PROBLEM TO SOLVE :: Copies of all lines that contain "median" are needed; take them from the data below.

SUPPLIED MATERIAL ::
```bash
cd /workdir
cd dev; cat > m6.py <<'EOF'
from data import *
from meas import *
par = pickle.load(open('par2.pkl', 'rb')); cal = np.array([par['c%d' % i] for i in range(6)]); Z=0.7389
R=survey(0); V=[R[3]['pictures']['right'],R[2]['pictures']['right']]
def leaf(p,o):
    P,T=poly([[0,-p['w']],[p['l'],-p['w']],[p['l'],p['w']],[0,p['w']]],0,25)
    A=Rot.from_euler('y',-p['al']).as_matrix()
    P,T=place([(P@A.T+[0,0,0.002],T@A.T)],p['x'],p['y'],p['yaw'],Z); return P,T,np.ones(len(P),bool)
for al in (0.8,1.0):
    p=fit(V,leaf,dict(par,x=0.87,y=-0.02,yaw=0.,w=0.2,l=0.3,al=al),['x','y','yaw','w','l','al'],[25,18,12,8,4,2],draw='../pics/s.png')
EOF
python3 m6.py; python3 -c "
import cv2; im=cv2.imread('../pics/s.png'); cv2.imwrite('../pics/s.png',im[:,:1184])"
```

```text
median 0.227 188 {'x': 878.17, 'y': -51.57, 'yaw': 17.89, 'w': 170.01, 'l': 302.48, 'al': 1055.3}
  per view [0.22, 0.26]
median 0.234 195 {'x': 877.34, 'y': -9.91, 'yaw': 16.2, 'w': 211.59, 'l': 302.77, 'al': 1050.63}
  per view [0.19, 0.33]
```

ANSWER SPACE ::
median 0.227 188 {'x': 878.17, 'y': -51.57, 'yaw': 17.89, 'w': 170.01, 'l': 302.48, 'al': 1055.3}
median 0.234 195 {'x': 877.34, 'y': -9.91, 'yaw': 16.2, 'w': 211.59, 'l': 302.77, 'al': 1050.63}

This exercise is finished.